L’AID en quête de textes fondateurs

« Ce n’est pas parce que l’innovation est à la mode que l’innovation est une mode », rappelait le directeur de la jeune Agence de l’innovation de défense (AID), Emmanuel Chiva, ce mercredi devant la Commission de la défense nationale du Sénat. Bien au contraire, l’innovation de défense « Made in France » se veut être une lame de fond dont la cohérence et la durabilité reposent sur un pilotage et des leviers agiles et audacieux, bientôt consolidés par l’arrivée de trois documents fondateurs.

 

(Crédit photo: Ministère des Armées/AID)

(Crédit photo: Ministère des Armées/AID)

 

« Il faut oser », « accélérer » et « imaginer », martèle Chiva. Le chemin sera long mais l’AID, forte d’une centaine d’employés – dont 38% de femmes – et d’un budget annuel de 1,2Md€, se donne progressivement les moyens indispensables à l’accomplissement de ce triptyque d’objectifs, à commencer par l’élaboration d’un corpus de textes fondateurs.

 

L’agence planche, premièrement, sur un « plan stratégique » qui donnera les leviers nécessaire pour faire émerger l’innovation et la valoriser. Ce plan sera accompagné d’un « Document d’orientation de l’innovation de défense » (DOID) destiné à structurer l’innovation planifiée et à définir les grandes priorités de l’innovation ouverte en cristallisant les grands objectifs stratégiques qui permettront de traduire la politique globale de soutien à l’innovation. Il traitera notamment de la préparation des grands programmes structurant ayant dernièrement défrayé la chronique, à savoir le SCAF, le PANG, le MGCS. Ce DOID fixera en outre les efforts dans les grands domaines innovants, que sont l’intelligence artificielle, la robotique, le cyber et le renseignement. Enfin, une instruction ministérielle de l’innovation de défense définira les processus et la gouvernance de l’innovation au sein du ministère des Armées avec un accent particulier mis sur l’innovation ouverte. De nombreux modes d’actions sont encore en cours d’élaboration en vue d’une présentation en avril à la ministre des Armées, Florence Parly, précise Chiva.

 

Bien qu’ardemment attendus, ces documents n’étaient pour autant pas au coeur de la présentation offerte aux sénateurs par le directeur de l’AID. En revanche, celui-ci s’est attardé sur la gouvernance de l’agence, dont certaines composantes se sont récemment étoffées, ou sont appelées à le faire dans un futur proche.

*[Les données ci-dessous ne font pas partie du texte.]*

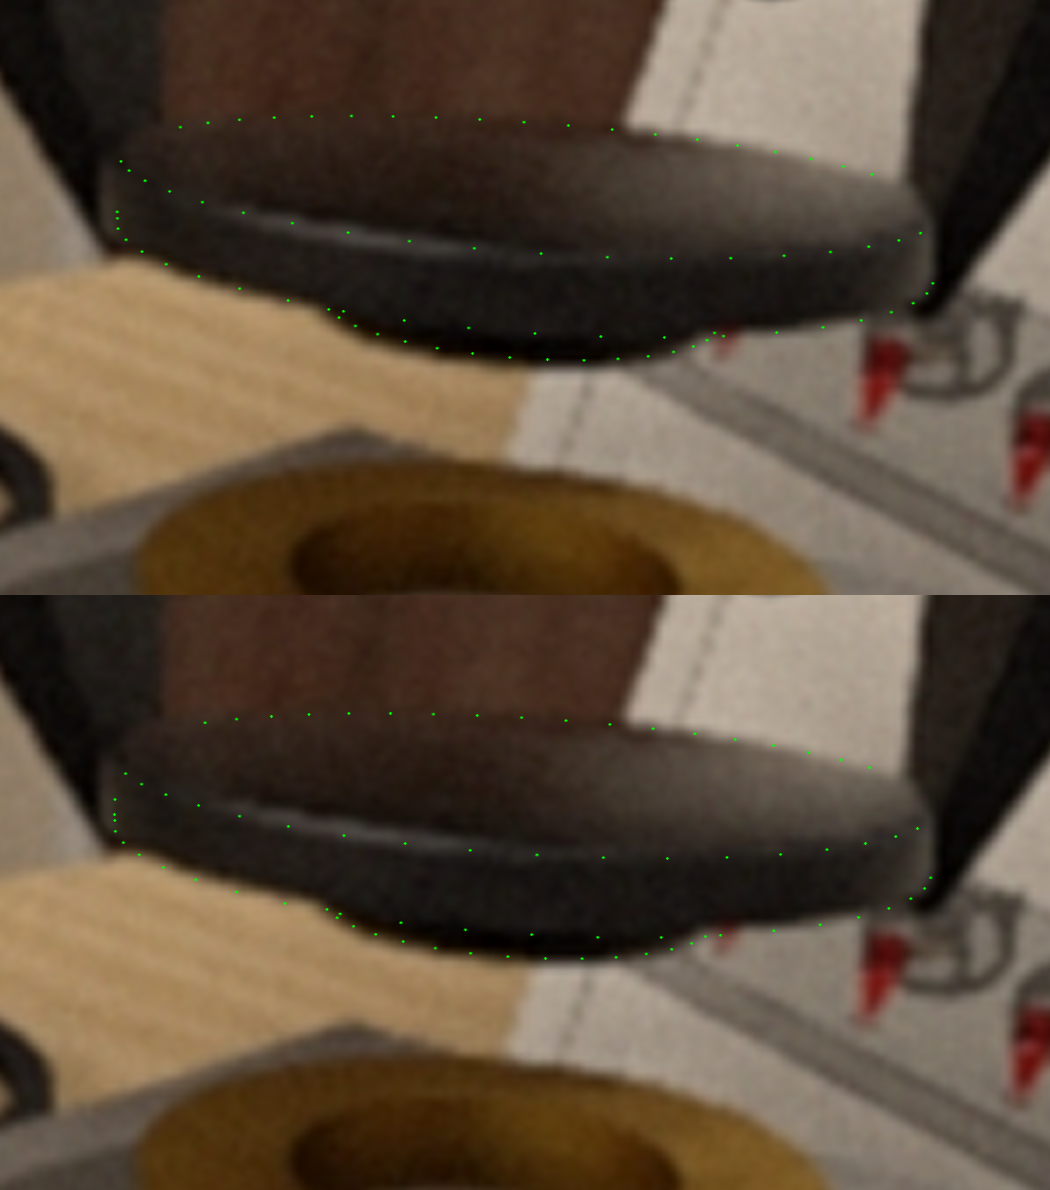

C’est tout d’abord le cas du pôle « Innovation ouverte » qui, tout en s’appuyant sur des mécanismes anciens (RAPID, Astrid, etc), fait la part belle à l’innovation participative avec une nouvelle cellule dédiée. Celle-ci sera prochainement renforcée par la mise en place de référents innovation au sein des forces et des laboratoires « qui vont contribuer à faire émerger et à accompagner les projets », annonce Chiva. L’AID prévoit en outre la mise en place d’une véritable politique d’entrepreunariat au sein du ministère des Armées « afin d’encourager les initiatives » en coopération avec tous les acteurs clé, que sont la DGA, le SGA, et les Armées. Si elle n’en est aujourd’hui qu’au stade préliminaire, cette politique permettra à terme, selon Chiva, de mieux prendre en compte « les spécificités qui sont liées au statut militaire ».

 

Une fois l’innovation créée, mûrie et apte à l’industrialisation, reste à la vendre. Étape des plus critiques, l’achat d’une innovation par l’utilisateur « reste un frein à l’innovation, c’est potentiellement un facteur de frustration pour les innovateurs ». Le service des achats de la DGA a en conséquence créé début 2019 une cellule « acquisition innovation » dédiée à l’AID et hébergée en son sein, et qui passera et exécutera les marchés « pour des projets d’accélération de l’innovation portés en propre par l’agence et en particulier pour les besoins de réactivité et de flexibilité du pôle ‘innovation ouverte’ ». De même, cette cellule devra s’interroger sur l’adaptation des dispositifs et des vecteurs contractuels existants afin qu’ils répondent mieux aux contraintes présentes et futures vécues par les innovateurs.

 

« L’objectif est complexe », admet Chiva, car « il signifie de passer d’une culture du zéro risque à une culture de la maîtrise du risque, puisque le risque fait partie inhérente de l’innovation ». À l’instar de la DARPA américaine, l’AID doit dès maintenant s’attacher à transformer la crainte de l’échec en son encouragement, procédé idéal pour motiver les inventeurs potentiellement frileux à sortir du bois. Car si l’intelligence et, parfois, la chance, permettent d’allumer la flamme de l’innovation, seule la persévérance est susceptible de l’entretenir.